Cameraman: The Life and Work of Jack Cardiff Director: Craig McCall

When Jack Cardiff was awarded an honorary Oscar in 2001, the Academy praised the British cinematographer - a pioneer in the use of Technicolour in film and one of the driving forces behind films such as The Black Narcissus, The Red Shoes (which will be shown tomorrow at the Science Museum in its restored version), War and Peace and, incredibly, Conan the Destroyer - as 'a master of light and colour'.

Craig McCall has done his career justice with a documentary 17 years in the making and only finished and released a year after Cardiff's death last year, aged 94. Weaving interviews - with Cardiff and the many directors, actors and cinematographers who had worked with him - with stunning snippets of the films he helped to bring to fruition, Cameraman is as much a homage to Cardiff's work as it is a chronicle of the evolution of filming techniques in the 20th century.

At the start of the film, Cardiff is asked how he sees his job; his answer is that it's 'a nonsensical job' in a universe 'filled with hypocrisy and hyperbole'. This candid response is backed up by an anecdote he recounts later in the documentary about once walking the red carpet at a film premiere and hearing someone refer to him as 'a nobody'.

His anguish is made all the understandable by McCall's deft illustration of the man and his work: entirely self-taught - he began as a clapper boy and worked his way up the ranks - Cardiff shows he's more than just a technician. In the documentary, he recalls how he convinced the Technicolour company to select him for a training programme by stressing on his 'great knowledge of paintings' rather than technical expertise, which he told his interviewers was 'zero'. His explanations are backed by his remarks about his inspirations - Impressionism, Vermeer, Van Gogh - and then a comparison of their paintings with some of the images Cardiff produced on screen.

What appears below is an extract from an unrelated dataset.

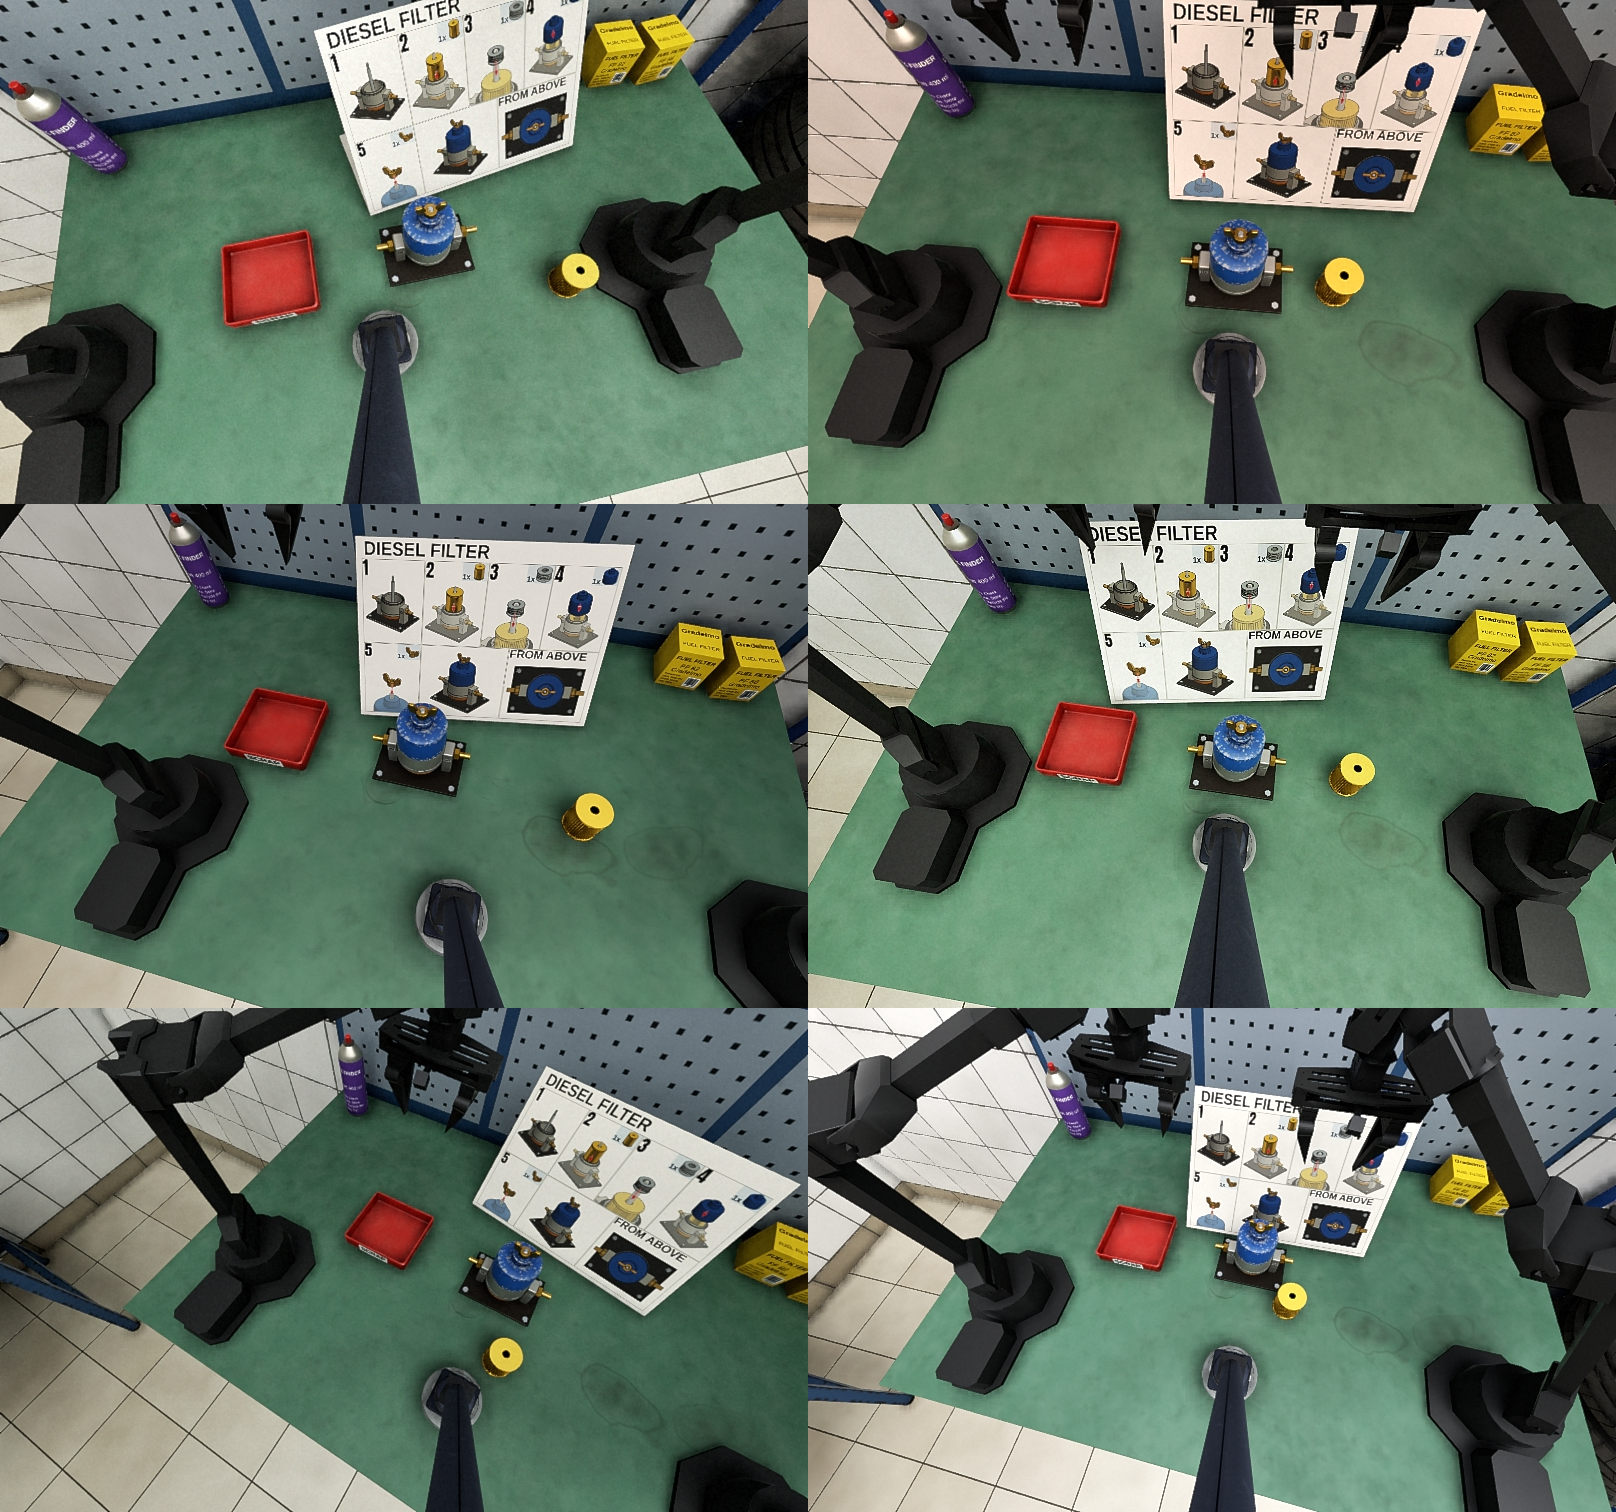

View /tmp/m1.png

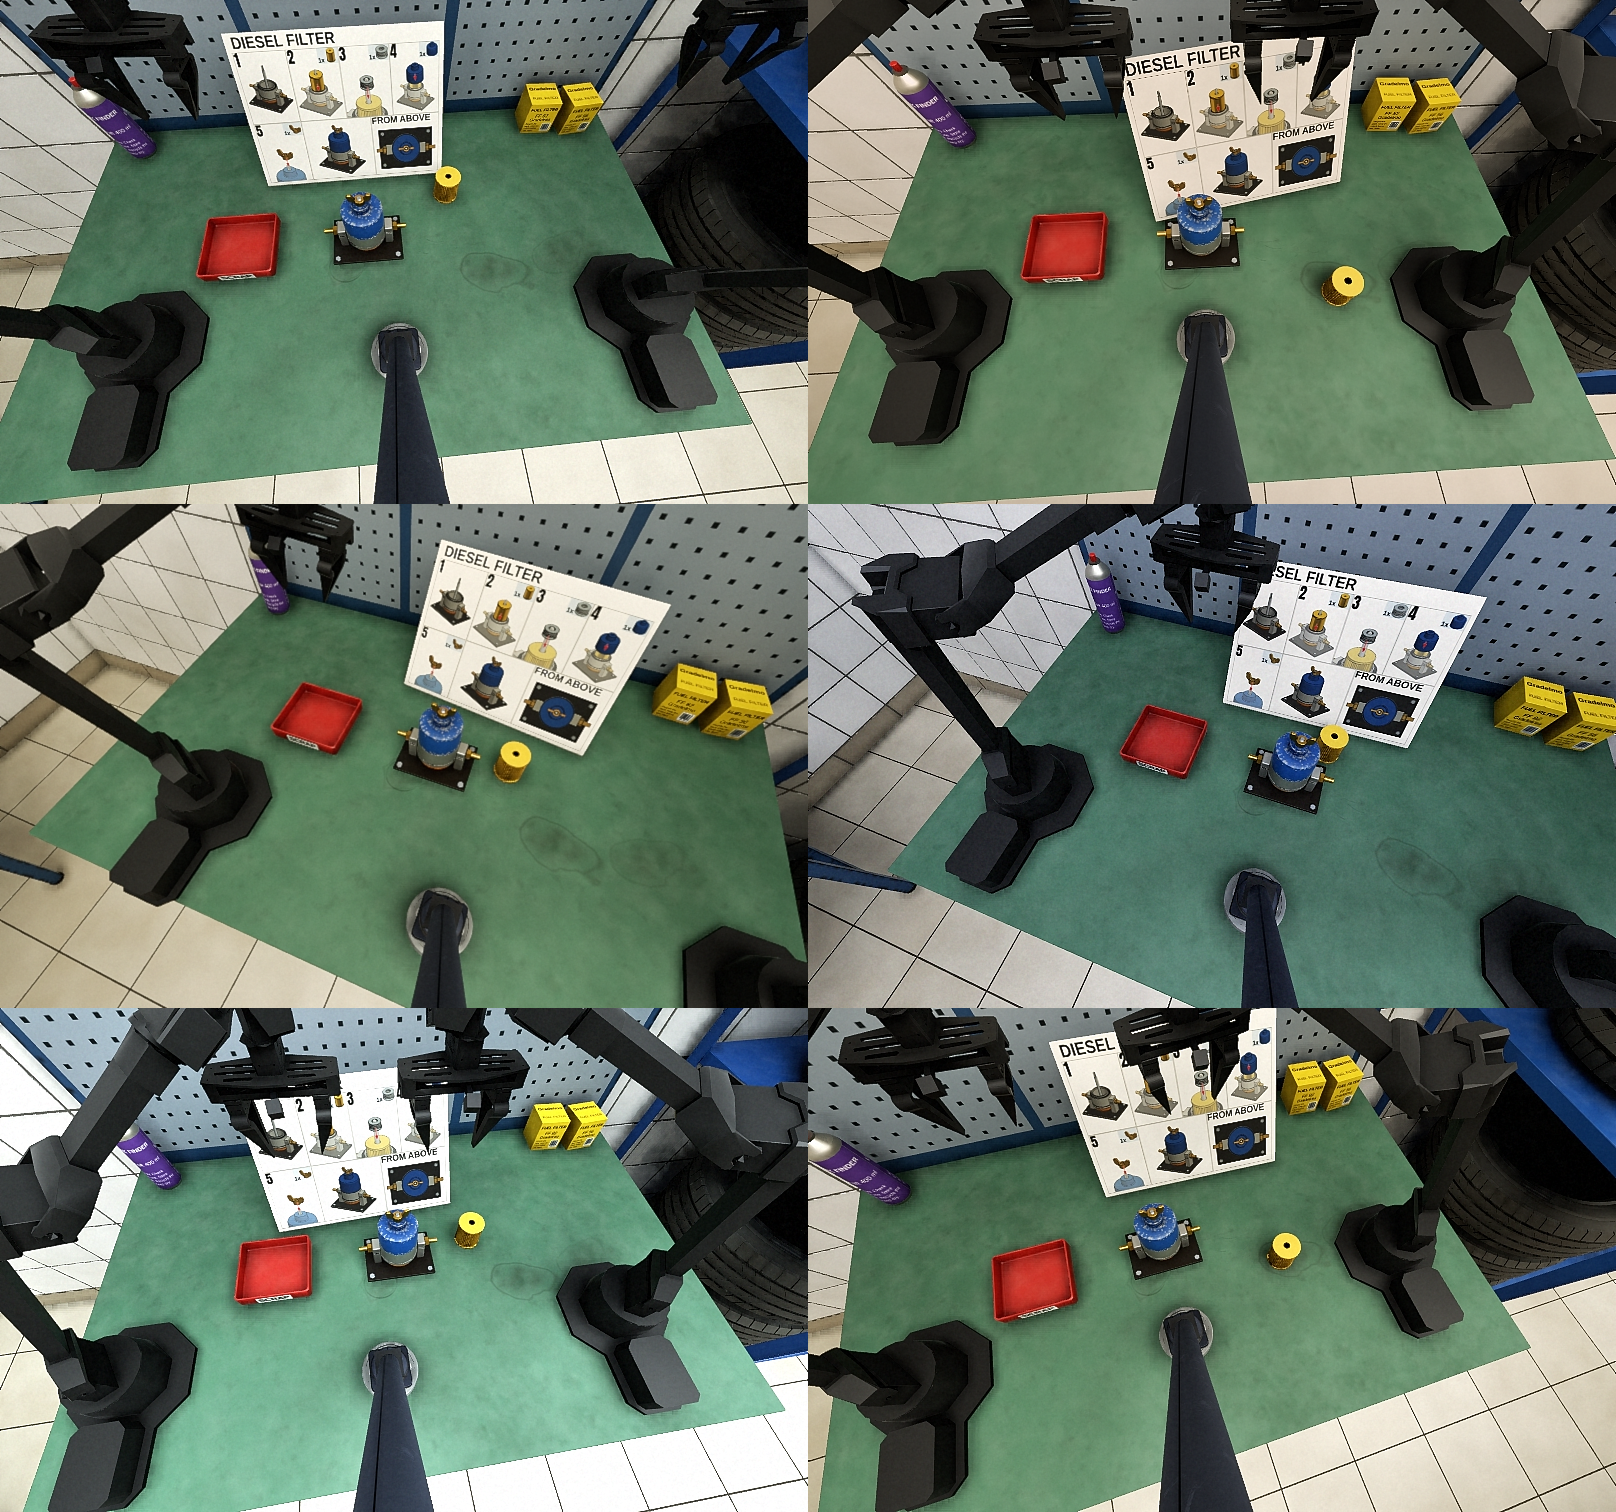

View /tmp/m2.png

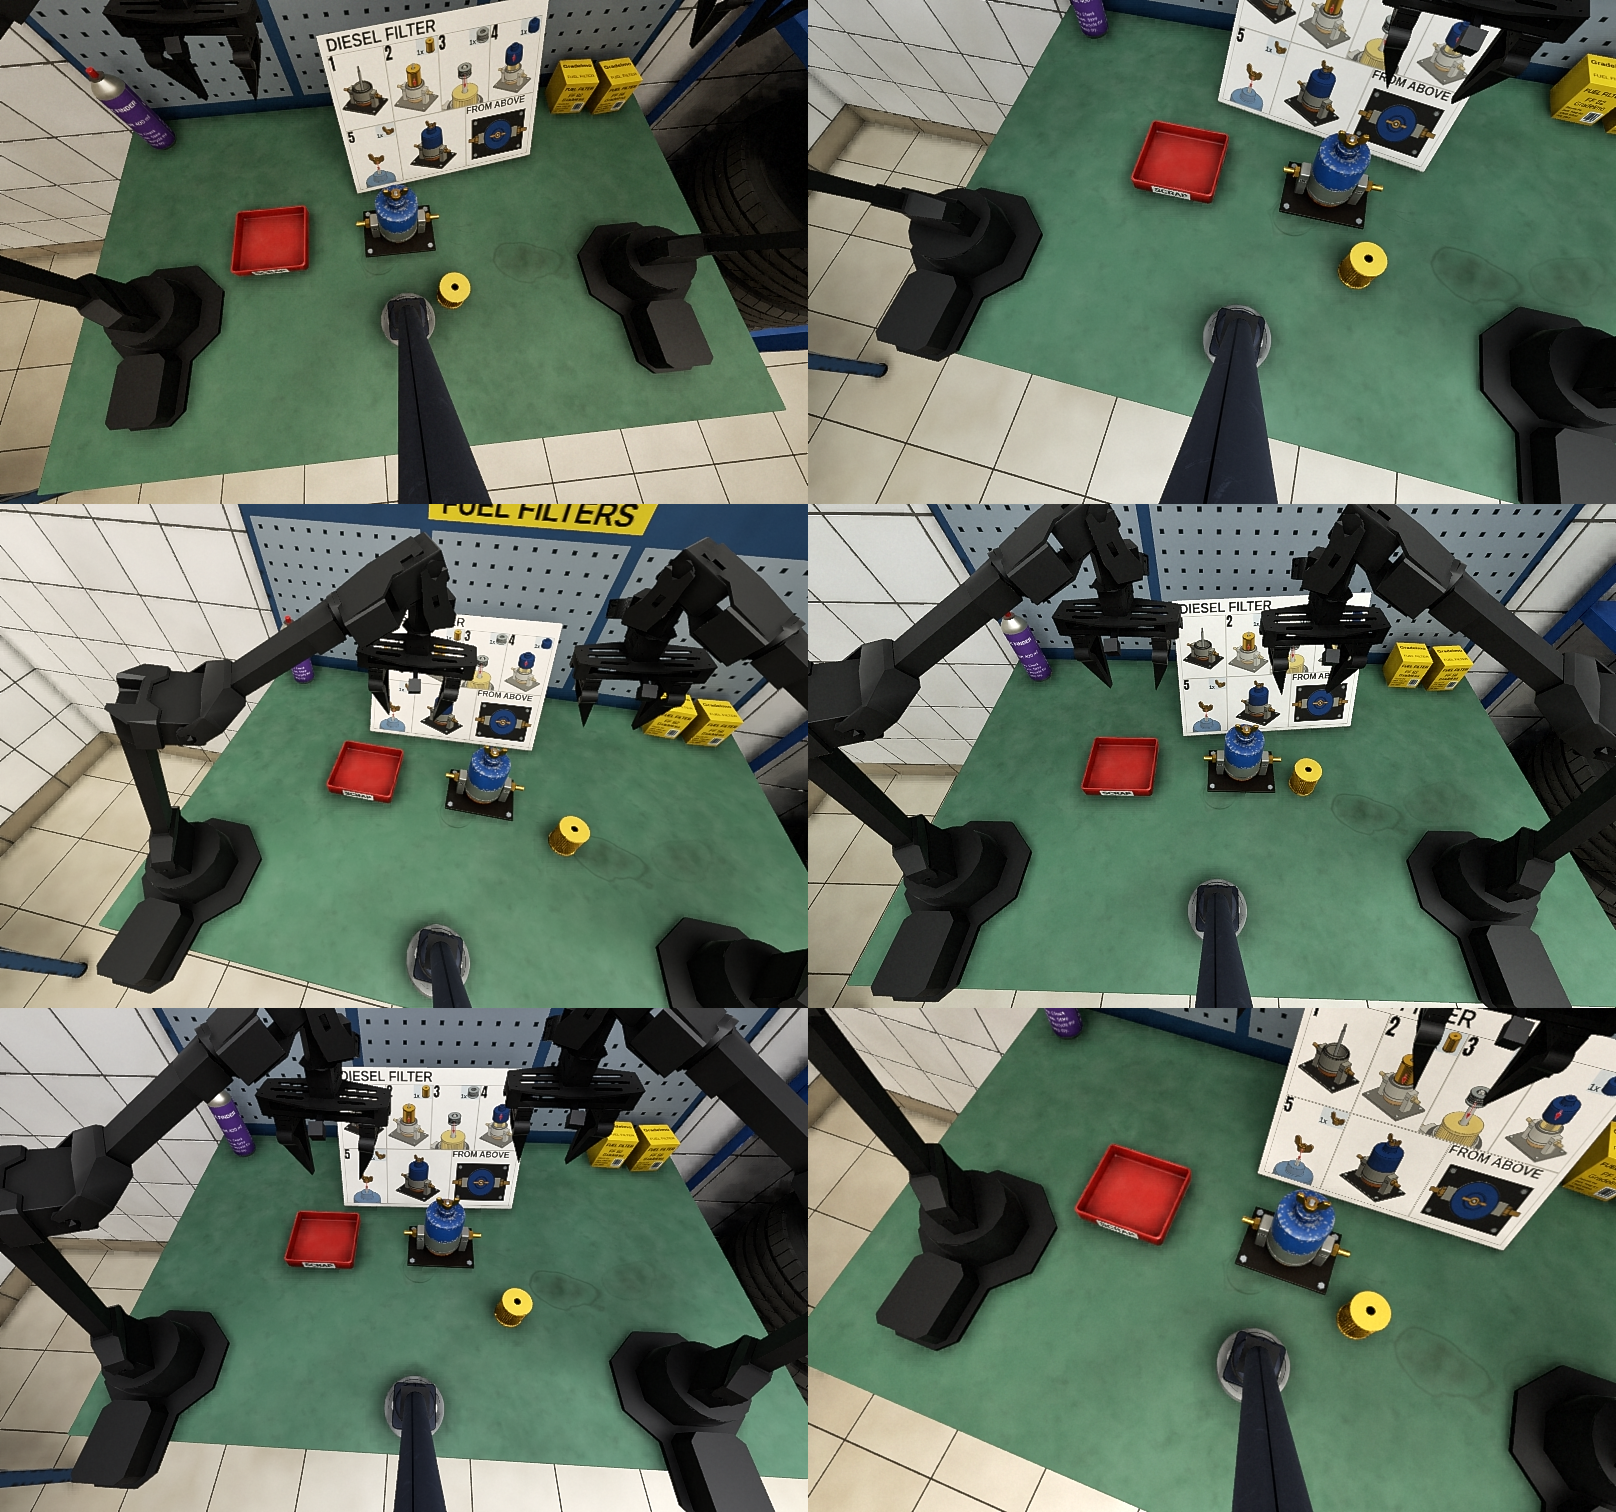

McCall also draws out Cardiff's recollections of working with others and the dynamics in such collaborations. There are tributes from those he has inspired: Martin Scorsese, for example, talks about how Cardiff's way of portraying ballet in The Red Shoes impacted on his way of showing boxers in action in Raging Bull.

Extras: interview with McCall; short featurettes; Cardiff's portraits of actresses; production stills of Cardiff at work.